Panayiota Siskos ’23
The Baltic Sea has a history of having anthropogenic river nutrients from agriculture and wastewater discharges as well as phytoplankton biomass. A combination of physical, chemical, and biological factors forms the marine ecosystem, making it difficult to identify which impacts are climate change and human caused concentration of nutrients, and studies identifying them are necessary for a healthy marine ecosystem. Seasonal ice acts as an indicator of winter severity and limits light transmission through its surface, affecting underwater light, water mixing, and nutrient circulation. Changing environmental conditions lowered sea ice coverage and thickness and water temperature increases. There have been reports that warming of the Baltic Sea led to earlier onset and longer duration in phytoplankton distribution during the spring as well as a shift in their biomass composition. Diatoms are a major component of spring phytoplankton in coastal ecosystems while vernal phytoplankton tend to have cod-water dinoflagellates. The factors which promote dinoflagellates are seen as inferior to diatoms due to low growth rate and capacity for nutrient uptake. Dinoflagellate phytoplankton has increased over time, and this study aims to examine the effects of sea ice and wind speed on spring bloom of phytoplankton and describe influencing mechanisms.
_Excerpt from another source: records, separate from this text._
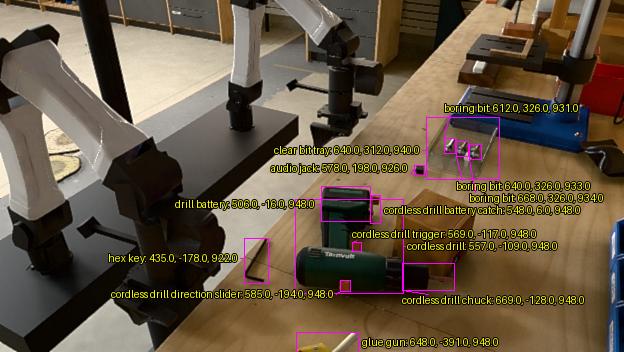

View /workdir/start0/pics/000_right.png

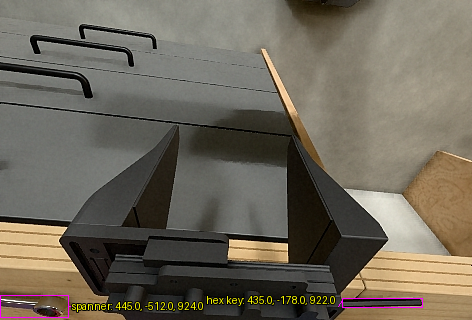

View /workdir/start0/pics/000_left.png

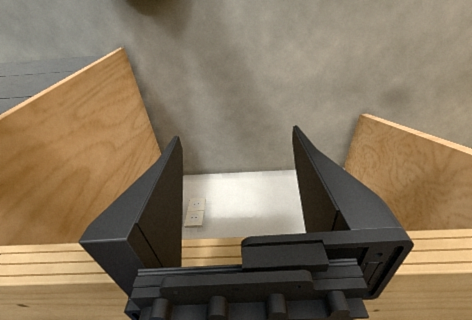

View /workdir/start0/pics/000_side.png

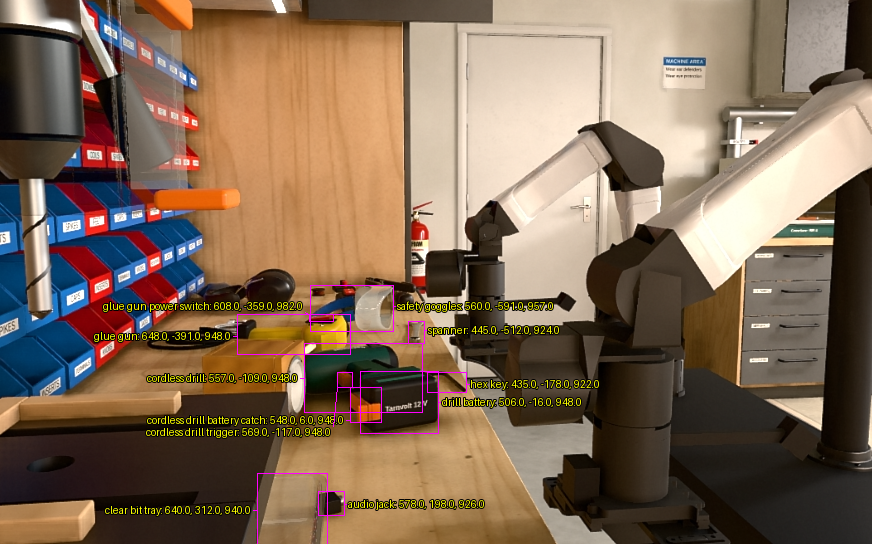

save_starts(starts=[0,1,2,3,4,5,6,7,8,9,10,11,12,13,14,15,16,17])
The hypothesis was that thinner sea ice or low wind speed leads to early seeding and dinoflagellate accumulation, outcompeting diatoms.
To test this, ice-free conditions were simulated with wind-induced turbulence being the deciding factor, and the mechanism effect on diatoms and dinoflagellates was tested with the use of observational data. Results of models with and without sea ice were compared, and all runs had the same initial and boundary conditions while sea ice conditions had differences.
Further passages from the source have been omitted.